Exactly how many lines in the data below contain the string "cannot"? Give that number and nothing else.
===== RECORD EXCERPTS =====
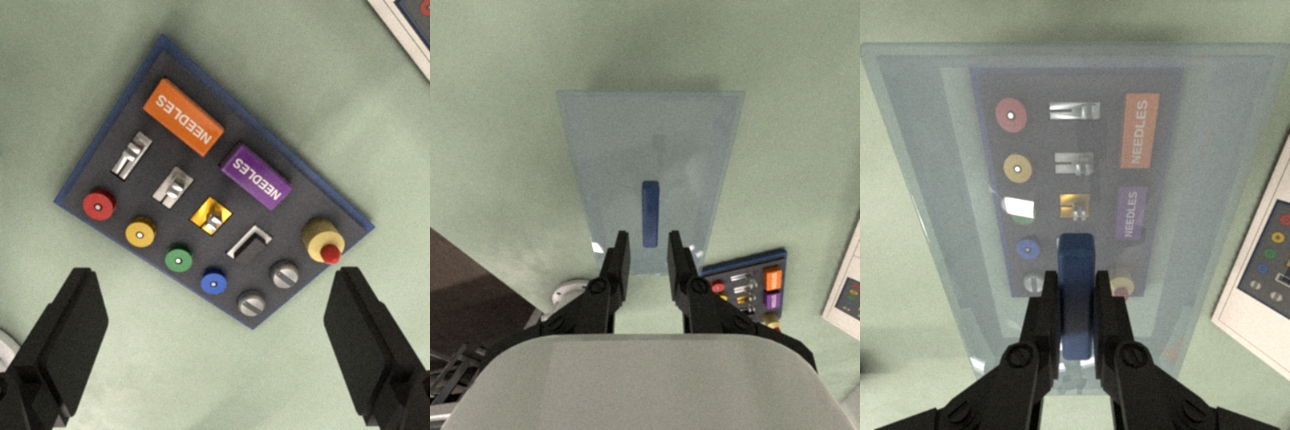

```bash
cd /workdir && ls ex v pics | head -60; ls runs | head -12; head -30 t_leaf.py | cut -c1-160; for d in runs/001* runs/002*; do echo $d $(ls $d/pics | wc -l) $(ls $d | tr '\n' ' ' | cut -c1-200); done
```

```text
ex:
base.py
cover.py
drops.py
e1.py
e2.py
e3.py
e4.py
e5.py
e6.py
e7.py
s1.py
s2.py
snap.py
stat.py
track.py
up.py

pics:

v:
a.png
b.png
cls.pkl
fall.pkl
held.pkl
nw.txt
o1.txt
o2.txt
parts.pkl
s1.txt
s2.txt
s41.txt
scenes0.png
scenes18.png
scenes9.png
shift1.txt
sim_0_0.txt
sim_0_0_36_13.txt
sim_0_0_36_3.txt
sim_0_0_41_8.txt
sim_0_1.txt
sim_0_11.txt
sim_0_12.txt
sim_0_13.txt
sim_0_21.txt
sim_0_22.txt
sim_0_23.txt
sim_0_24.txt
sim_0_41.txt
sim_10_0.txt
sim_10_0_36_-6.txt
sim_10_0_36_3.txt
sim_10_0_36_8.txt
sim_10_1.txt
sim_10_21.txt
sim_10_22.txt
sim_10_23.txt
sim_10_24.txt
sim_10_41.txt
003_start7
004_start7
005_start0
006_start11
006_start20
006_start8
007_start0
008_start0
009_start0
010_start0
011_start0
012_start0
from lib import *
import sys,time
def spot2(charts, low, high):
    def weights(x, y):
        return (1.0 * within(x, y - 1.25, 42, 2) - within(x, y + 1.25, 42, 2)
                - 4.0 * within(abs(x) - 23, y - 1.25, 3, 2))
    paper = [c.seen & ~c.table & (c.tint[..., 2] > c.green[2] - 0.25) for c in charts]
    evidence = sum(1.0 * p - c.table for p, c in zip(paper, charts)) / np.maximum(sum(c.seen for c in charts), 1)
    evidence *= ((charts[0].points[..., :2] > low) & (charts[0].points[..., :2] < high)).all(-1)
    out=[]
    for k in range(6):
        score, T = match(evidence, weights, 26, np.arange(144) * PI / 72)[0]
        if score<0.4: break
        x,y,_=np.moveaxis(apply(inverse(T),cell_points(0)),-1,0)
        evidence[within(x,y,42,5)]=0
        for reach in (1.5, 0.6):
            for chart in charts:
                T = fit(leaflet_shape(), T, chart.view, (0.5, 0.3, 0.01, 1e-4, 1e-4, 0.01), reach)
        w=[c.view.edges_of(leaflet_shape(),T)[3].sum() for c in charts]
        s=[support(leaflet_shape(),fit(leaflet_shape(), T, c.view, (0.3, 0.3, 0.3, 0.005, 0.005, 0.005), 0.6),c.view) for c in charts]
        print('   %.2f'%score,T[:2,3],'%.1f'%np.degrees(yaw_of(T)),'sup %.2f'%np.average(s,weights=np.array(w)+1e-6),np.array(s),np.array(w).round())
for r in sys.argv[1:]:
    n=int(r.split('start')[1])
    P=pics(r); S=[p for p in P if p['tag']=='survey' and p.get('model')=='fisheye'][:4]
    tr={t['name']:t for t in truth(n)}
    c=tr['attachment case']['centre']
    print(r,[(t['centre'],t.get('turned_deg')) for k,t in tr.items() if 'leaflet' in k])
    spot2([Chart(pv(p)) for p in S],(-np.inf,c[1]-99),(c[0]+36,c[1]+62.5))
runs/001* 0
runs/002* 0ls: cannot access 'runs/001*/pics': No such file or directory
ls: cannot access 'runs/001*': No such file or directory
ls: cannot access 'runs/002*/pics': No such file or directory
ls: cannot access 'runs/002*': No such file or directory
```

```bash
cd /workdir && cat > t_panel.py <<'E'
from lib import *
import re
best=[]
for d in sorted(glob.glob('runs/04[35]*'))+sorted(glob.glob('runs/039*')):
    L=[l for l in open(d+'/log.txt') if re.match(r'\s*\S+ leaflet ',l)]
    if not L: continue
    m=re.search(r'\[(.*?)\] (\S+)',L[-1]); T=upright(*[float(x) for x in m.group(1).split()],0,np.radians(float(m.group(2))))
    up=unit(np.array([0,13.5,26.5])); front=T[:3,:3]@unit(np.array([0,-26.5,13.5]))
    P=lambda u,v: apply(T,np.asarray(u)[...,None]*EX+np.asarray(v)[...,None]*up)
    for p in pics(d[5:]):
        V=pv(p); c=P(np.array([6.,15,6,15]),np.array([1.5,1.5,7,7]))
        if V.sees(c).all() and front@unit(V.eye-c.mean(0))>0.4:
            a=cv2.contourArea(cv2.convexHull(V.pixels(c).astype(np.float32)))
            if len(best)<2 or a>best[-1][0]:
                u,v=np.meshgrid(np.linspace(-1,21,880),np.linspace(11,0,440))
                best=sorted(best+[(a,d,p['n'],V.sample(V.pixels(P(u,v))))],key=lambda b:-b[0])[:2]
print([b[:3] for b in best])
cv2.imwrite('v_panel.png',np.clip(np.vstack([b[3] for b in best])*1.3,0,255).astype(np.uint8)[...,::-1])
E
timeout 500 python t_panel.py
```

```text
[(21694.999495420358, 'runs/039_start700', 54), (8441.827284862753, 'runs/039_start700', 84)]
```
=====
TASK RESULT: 4